Последнюю фразу Шаляпин произнес с таким выразительным юмором, что все расхохотались.
— Вот каковы ваши газетные нравы, господа! — сказал он писателям. — Чему же тут удивляться, если по поводу моего мнимого «стояния на коленях» было напечатано маленькое подложное письмо? Теперь я собираюсь сам продиктовать кому-нибудь мою биографию, чтобы «пропавшая рукопись» не нашлась и не появилась на всех европейских языках отдельным изданием.
Действительно, года через два после этих слов в марксистском журнале «Летопись» была напечатана автобиография Шаляпина за его подписью, написанная, к сожалению, весьма бездарно, серо и скучно. Диктант не удался. Спустя долгое время он сам написал книгу о себе.
По поводу выступления Шаляпина в качестве сотрудника «Летописи» в том же журнале появилось коллективное письмо рабочих, протестовавших против печатания биографии Шаляпина в «марксистском» журнале: искаженная история с гимном навсегда осталась в памяти широких масс и не была забыта.
Горький ответил на письмо в защиту Шаляпина.
VI
Во время войны 1914–1918 годов я, проживая в Москве, пошел в Большой театр послушать оперу «Фауст» с участием Шаляпина. Даже в этой, казалось бы «запетой», опере, в которой выступал он сотни раз, великий певец был всегда разнообразен, так как без конца совершенствовался даже в технике пения, которую у него как будто больше некуда было совершенствовать, не говоря уже о том, что вечный образ гетевского Мефистофеля в изображении Шаляпина год за годом тоже бесконечно вырастал и видоизменялся, становясь сложнее и глубже.
Ансамбль спектакля состоял из отборных сил Большого театра. Быстро выдвигался молодой баритон Дубинский, за последнее время выступавший редко. Хотелось мне и его послушать.
Шаляпин, исполняя знаменитую серенаду «Выходи, о друг мой нежный», купался в звуках. Это было такое пение, которое разве только во сне может присниться, как волшебная сказка. Тенор — Фауст казался как бы тенью беса, в нем заключенного, толкающего человека в беду.
Дубинский, певший Валентина, был не в ударе: большой, красивый баритон певца звучал на этот раз несвободно, сдавленно, да и сам певец держался на сцене как связанный, как бы избегая телодвижений, не поворачивая неподвижное лицо ни вправо, ни влево.
Когда же началась дуэль, в которой по ремарке требовалось, чтобы первым движением шпаги Валентин вышиб из рук Мефистофеля мандолину, Дубинский не сделал этого, и Шаляпин сам отбросил инструмент в сторону.
«Что с ним такое?» — с тревогой подумал я о Валентине.

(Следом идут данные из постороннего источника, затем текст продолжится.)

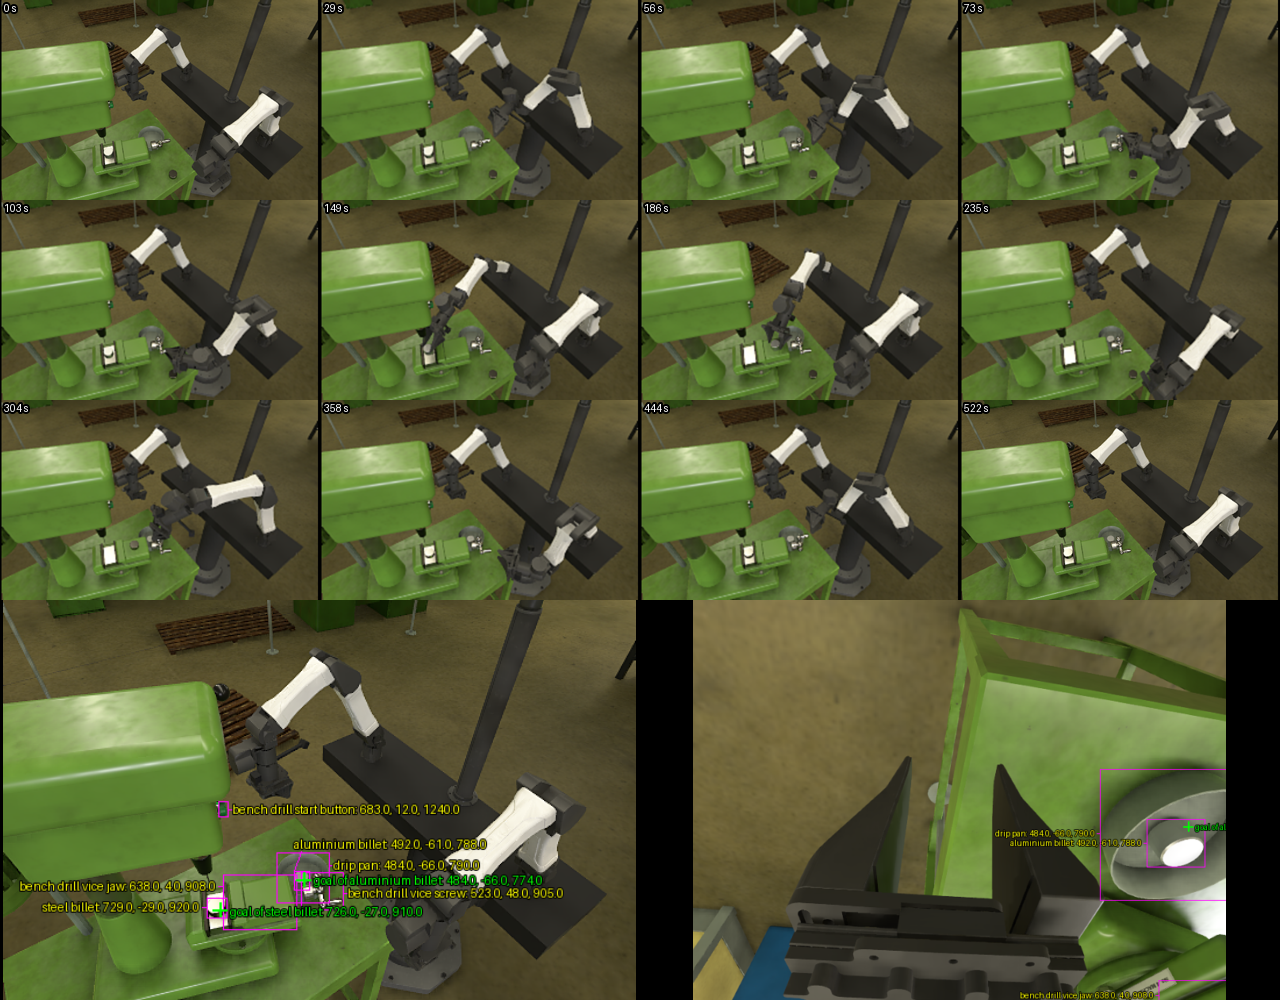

Ведь всем известна требовательность Шаляпина к своим партнерам на сцене. Именно за эту требовательность «двадцатники» не любили его; вспомнил, как плакал он от нижегородского хора, понижавшего тон. Как же поступит суровый в таких случаях великий артист? Пожалуй, уж не плакать будет, а прочитает небрежному «мальчишке» суровую нотацию?
Когда я вошел в его уборную, Шаляпин спокойно разговаривал с режиссером:
— Знаете, иногда за кулисами я вижу певцов из других театров. Спрашиваешь их: зачем они, собственно, приходят? Мне отвечали: «Приходим учиться у вас». Действительно, вот хоть бы в «Фаусте» — выступал я раз триста, не меньше. Удивительно даже, как это публике не надоедает слушать? Молодым певцам можно бы и поучиться!.. Ведь учился же у меня кордебалет, как танцевать танец ведьм на Брокене! Я превращался в ведьму и танцевал перед балеринами на репетиции. Почему бы и Дубинскому не обратиться ко мне, если он все еще не твердо знает мизансцены? Передайте ему это, пожалуйста.
Шаляпин говорил в тоне легкого упрека.
Режиссер смущенно и вместе с тем вкрадчиво улыбнулся.
— Федор Иваныч! Ведь он в сущности почти слепой!
— Слепой?
— Одним глазом совсем не видит, а другим — чуть-чуть. Его на войну забирали, но скоро вернули — слепым! От ядовитых газов! Он и боялся по слепоте своей, как бы не промахнуться и не ударить вас по руке. Так и не решился!..
Лицо Шаляпина изменилось.
— Ну, это другое дело! Передайте ему мое сочувствие. Если в другой раз придется выступить вместе, пусть зайдет ко мне сговориться. Жаль, жаль!.. Хороший голос и хороший певец пропадает!
За все время знакомства с Шаляпиным я довольно часто бывал за кулисами, но видеть его в раздраженном настроении не доводилось. Да вообще, встречаясь с ним и «в жизни» в различной обстановке, не видал, чтобы он, так сказать, «наступил кому-нибудь на любимую мозоль».